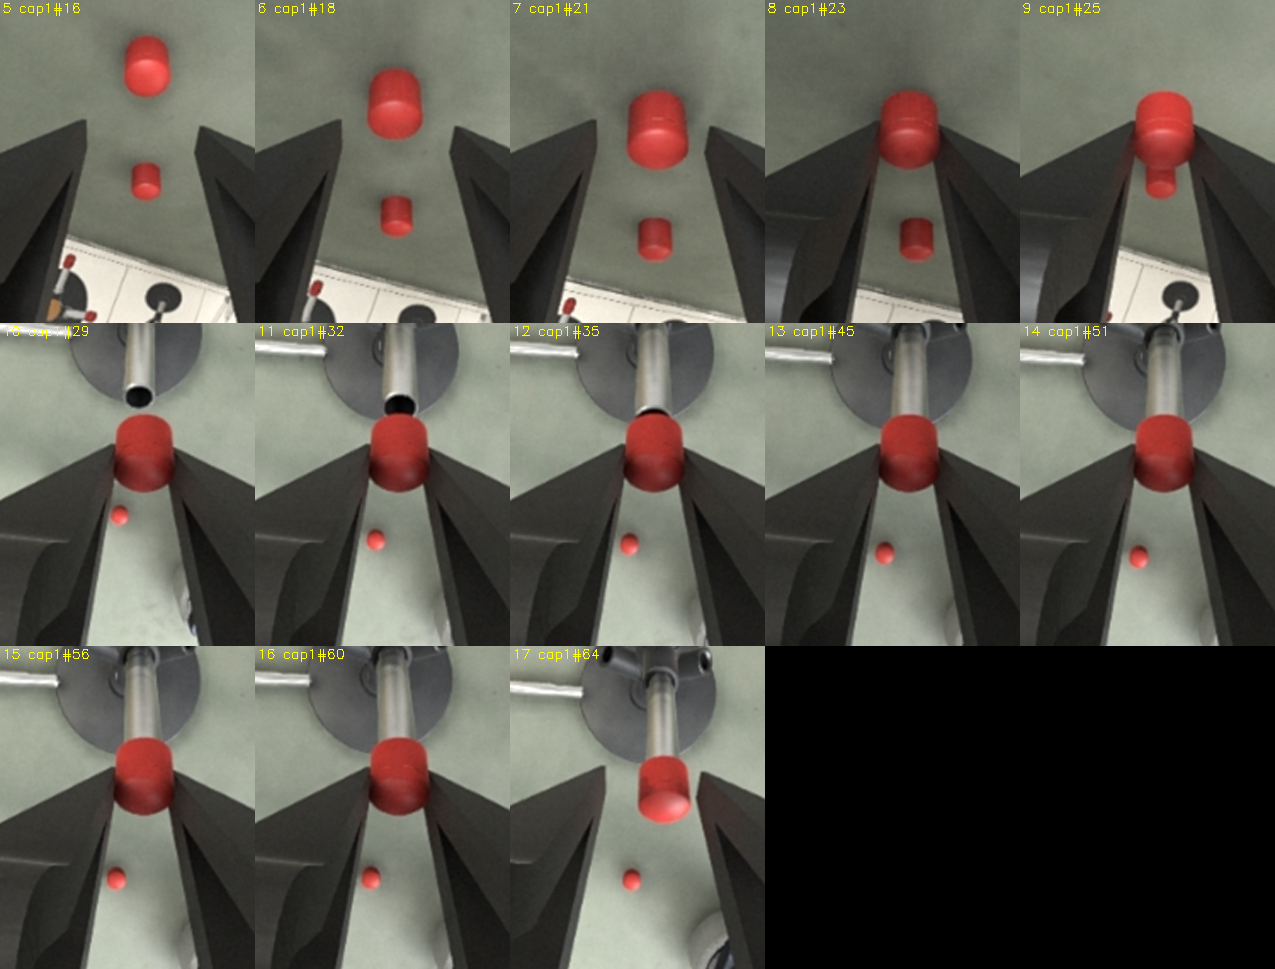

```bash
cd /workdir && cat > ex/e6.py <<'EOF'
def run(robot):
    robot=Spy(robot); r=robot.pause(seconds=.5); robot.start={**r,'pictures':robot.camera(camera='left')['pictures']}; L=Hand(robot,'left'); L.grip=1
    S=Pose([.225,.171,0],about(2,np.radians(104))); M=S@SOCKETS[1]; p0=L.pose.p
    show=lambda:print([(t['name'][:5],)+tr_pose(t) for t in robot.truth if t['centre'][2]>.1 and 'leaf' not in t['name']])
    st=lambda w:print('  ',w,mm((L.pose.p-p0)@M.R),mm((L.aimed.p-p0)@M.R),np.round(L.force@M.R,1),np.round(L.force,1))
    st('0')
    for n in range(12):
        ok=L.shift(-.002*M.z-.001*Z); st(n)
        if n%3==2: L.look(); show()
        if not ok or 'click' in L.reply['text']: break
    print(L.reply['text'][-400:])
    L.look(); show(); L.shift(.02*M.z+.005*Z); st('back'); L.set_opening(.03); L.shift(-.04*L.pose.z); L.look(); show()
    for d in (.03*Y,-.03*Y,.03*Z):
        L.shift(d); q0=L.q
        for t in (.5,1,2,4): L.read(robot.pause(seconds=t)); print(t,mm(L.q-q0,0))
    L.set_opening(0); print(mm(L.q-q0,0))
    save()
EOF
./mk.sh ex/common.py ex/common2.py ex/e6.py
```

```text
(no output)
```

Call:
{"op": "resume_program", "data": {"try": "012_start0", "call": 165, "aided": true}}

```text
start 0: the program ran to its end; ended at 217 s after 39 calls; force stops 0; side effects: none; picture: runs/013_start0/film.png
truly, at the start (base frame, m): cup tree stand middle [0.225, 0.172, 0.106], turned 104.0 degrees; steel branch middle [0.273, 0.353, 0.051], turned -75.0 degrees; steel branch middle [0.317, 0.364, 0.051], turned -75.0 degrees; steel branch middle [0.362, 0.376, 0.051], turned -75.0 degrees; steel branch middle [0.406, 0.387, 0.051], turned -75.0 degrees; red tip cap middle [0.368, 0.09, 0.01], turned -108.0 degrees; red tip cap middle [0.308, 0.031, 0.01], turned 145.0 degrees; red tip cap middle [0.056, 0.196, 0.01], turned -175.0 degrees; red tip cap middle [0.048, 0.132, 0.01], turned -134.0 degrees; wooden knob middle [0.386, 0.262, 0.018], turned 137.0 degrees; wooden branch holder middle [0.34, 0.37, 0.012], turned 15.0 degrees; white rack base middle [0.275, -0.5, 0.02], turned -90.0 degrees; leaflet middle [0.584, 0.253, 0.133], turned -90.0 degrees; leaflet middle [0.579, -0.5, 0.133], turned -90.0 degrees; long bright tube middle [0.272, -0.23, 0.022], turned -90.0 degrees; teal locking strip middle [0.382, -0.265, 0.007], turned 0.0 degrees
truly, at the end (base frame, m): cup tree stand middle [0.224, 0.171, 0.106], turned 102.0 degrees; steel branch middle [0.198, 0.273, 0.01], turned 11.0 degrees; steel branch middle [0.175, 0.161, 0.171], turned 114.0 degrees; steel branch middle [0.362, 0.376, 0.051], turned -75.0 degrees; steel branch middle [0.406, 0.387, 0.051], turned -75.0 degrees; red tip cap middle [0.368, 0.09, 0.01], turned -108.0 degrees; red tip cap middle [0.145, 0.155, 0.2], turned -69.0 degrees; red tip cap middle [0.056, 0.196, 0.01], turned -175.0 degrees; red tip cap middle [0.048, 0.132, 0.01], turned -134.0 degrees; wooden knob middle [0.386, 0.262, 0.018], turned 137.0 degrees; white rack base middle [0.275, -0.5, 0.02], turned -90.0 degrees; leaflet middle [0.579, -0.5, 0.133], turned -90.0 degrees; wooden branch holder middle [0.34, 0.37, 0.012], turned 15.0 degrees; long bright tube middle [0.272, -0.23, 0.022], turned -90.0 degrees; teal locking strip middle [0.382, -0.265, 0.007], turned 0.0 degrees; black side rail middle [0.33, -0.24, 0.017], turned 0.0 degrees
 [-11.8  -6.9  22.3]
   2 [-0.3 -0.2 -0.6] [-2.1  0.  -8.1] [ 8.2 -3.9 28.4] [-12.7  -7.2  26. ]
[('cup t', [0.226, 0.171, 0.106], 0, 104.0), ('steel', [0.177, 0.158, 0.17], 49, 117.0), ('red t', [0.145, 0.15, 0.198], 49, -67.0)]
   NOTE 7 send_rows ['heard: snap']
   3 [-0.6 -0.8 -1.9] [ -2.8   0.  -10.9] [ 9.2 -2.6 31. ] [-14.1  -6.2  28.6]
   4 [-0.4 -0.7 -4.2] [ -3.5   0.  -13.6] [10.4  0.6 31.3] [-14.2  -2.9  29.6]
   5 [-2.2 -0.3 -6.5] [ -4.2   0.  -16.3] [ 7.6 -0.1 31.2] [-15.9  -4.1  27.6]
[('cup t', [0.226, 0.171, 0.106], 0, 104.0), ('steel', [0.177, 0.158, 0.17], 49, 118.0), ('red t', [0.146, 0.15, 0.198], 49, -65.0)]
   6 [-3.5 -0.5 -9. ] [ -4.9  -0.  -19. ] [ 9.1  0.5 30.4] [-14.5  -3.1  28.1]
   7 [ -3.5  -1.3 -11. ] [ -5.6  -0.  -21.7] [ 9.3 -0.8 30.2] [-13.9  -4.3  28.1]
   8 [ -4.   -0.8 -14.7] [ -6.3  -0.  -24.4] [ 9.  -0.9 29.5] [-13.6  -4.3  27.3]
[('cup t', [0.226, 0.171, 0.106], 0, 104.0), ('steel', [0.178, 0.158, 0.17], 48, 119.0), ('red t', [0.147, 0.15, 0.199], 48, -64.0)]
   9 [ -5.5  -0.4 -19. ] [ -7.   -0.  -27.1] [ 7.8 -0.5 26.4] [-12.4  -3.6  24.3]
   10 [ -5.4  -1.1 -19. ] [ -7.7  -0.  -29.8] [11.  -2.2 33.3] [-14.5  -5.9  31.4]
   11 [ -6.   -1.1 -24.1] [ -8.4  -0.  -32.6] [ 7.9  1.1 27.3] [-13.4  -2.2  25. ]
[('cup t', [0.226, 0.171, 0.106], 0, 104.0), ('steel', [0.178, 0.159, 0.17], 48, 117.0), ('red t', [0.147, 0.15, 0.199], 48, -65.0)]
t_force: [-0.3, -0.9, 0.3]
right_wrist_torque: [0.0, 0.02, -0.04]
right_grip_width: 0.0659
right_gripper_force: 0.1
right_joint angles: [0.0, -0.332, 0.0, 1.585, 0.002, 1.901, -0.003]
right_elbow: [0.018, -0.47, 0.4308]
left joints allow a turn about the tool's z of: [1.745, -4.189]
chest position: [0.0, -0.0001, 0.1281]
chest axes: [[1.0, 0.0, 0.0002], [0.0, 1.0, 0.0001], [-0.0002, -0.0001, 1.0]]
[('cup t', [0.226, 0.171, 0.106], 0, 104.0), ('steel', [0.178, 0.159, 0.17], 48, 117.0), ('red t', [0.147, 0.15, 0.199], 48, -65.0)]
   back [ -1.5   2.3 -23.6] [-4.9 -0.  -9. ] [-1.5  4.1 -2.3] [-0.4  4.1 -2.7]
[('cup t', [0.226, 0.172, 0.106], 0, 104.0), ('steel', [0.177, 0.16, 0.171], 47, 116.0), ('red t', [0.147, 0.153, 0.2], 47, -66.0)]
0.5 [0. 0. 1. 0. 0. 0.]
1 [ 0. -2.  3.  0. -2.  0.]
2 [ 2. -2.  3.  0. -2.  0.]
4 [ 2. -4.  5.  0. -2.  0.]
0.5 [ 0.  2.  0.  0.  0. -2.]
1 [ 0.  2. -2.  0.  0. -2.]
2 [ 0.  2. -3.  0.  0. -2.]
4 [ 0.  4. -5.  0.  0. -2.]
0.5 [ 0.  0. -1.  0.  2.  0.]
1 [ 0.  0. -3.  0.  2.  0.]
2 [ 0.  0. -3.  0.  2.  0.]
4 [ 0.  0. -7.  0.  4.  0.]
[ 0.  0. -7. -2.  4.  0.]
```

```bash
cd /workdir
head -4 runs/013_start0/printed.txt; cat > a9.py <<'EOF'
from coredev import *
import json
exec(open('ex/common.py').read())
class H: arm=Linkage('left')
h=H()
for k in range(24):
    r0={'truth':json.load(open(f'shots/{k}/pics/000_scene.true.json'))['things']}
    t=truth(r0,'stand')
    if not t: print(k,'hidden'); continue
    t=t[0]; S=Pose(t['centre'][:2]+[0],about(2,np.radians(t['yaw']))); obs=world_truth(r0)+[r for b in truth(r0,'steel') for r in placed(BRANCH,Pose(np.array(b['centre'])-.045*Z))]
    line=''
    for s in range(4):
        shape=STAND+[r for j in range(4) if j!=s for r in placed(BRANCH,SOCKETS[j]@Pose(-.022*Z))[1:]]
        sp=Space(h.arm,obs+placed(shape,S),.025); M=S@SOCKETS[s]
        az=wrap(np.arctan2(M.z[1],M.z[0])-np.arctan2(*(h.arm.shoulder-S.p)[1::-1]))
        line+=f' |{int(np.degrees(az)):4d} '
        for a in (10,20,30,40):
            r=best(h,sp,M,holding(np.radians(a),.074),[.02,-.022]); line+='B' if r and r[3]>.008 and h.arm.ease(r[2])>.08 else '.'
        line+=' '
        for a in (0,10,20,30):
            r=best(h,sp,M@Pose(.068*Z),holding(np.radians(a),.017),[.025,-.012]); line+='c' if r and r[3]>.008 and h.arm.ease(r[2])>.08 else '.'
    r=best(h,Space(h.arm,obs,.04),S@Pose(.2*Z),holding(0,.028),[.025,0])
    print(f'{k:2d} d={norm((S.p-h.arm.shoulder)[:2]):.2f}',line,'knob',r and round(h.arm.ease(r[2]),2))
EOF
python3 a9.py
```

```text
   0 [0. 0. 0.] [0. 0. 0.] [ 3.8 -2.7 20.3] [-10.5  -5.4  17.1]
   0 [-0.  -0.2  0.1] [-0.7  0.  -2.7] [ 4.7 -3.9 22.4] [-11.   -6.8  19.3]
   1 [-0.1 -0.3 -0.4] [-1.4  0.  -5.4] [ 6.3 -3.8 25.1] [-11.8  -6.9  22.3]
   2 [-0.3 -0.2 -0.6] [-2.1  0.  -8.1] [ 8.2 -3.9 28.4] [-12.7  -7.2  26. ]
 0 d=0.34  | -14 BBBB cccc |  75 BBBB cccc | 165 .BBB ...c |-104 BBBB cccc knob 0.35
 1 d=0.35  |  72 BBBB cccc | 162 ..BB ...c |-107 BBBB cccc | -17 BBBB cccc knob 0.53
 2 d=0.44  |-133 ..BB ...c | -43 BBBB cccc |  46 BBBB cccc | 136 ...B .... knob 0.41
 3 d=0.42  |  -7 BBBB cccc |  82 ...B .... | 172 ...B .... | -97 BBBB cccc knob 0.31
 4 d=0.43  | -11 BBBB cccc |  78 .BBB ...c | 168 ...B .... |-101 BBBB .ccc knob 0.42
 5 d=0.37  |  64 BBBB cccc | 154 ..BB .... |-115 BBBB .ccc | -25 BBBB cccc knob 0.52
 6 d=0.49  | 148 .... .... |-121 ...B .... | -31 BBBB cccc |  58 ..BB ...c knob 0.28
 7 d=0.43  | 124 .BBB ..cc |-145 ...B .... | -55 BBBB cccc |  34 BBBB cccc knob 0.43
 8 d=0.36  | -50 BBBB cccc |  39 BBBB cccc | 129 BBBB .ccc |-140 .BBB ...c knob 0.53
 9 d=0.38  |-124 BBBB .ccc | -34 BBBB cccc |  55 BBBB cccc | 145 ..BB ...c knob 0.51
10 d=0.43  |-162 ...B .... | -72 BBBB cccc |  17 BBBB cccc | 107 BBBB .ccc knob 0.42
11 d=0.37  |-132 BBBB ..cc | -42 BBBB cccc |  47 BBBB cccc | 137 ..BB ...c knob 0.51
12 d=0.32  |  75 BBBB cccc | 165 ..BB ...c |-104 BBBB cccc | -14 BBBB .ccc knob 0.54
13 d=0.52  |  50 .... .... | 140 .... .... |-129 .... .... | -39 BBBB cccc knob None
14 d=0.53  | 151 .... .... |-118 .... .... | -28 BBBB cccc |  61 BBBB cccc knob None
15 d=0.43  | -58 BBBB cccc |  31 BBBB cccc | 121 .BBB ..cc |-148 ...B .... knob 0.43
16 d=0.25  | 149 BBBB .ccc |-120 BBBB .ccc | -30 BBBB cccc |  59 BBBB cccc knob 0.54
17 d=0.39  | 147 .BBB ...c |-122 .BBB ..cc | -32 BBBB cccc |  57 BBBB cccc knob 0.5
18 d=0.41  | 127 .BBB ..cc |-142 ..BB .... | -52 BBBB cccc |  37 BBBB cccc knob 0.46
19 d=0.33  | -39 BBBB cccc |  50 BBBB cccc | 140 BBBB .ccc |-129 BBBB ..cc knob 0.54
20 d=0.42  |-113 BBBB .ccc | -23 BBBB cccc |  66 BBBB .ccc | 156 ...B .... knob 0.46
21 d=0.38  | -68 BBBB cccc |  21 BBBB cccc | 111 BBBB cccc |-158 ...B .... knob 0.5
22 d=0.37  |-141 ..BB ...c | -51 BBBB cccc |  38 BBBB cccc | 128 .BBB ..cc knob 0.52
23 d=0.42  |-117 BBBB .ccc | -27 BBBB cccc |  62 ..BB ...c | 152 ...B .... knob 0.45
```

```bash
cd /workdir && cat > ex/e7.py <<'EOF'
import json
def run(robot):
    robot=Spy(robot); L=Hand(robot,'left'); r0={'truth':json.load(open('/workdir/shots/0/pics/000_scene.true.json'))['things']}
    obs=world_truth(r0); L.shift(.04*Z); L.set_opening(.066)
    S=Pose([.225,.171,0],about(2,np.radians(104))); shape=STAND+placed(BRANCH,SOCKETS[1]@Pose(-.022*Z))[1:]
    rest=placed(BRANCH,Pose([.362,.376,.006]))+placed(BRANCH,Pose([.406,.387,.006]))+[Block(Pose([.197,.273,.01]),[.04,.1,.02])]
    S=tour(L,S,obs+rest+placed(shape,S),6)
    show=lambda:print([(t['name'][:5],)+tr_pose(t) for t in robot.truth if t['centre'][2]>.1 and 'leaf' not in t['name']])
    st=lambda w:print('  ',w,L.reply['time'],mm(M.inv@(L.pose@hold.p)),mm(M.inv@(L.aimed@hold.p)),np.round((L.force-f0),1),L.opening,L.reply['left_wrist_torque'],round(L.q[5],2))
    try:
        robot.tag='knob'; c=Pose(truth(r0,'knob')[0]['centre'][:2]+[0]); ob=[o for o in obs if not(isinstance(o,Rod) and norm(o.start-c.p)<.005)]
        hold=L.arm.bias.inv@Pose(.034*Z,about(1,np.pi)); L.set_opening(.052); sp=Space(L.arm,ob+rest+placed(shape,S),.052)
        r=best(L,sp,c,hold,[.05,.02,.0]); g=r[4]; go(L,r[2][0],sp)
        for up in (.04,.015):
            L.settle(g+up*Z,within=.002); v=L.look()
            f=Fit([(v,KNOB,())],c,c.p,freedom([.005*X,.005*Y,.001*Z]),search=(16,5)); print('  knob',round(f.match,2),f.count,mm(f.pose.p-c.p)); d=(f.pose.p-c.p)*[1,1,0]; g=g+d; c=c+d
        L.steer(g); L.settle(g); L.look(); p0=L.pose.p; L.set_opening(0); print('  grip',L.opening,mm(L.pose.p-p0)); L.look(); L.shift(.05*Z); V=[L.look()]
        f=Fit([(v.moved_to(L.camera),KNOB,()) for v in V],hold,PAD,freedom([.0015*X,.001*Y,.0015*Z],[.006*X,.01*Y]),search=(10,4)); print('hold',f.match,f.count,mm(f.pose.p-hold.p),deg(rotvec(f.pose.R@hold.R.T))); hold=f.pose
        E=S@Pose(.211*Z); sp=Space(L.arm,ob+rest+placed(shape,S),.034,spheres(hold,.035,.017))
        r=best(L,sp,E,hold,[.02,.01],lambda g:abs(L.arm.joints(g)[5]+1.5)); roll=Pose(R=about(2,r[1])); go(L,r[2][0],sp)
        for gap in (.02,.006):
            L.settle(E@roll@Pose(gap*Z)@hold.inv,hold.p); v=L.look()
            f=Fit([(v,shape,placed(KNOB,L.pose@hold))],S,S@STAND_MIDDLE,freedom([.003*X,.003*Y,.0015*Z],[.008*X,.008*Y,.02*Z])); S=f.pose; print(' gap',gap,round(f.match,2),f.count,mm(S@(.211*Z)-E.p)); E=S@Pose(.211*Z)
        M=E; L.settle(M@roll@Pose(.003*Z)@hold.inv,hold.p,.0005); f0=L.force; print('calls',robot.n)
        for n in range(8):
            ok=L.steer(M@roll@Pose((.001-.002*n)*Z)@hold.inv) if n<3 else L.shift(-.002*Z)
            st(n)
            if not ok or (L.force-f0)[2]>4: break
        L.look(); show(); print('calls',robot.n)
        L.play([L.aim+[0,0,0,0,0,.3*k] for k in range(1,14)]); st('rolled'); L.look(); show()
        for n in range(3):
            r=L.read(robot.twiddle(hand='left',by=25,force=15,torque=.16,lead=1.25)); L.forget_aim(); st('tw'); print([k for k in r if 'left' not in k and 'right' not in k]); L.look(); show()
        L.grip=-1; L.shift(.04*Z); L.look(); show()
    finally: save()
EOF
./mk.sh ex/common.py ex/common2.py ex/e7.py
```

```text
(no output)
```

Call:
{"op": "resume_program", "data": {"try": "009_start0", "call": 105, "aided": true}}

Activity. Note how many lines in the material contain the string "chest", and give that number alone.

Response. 2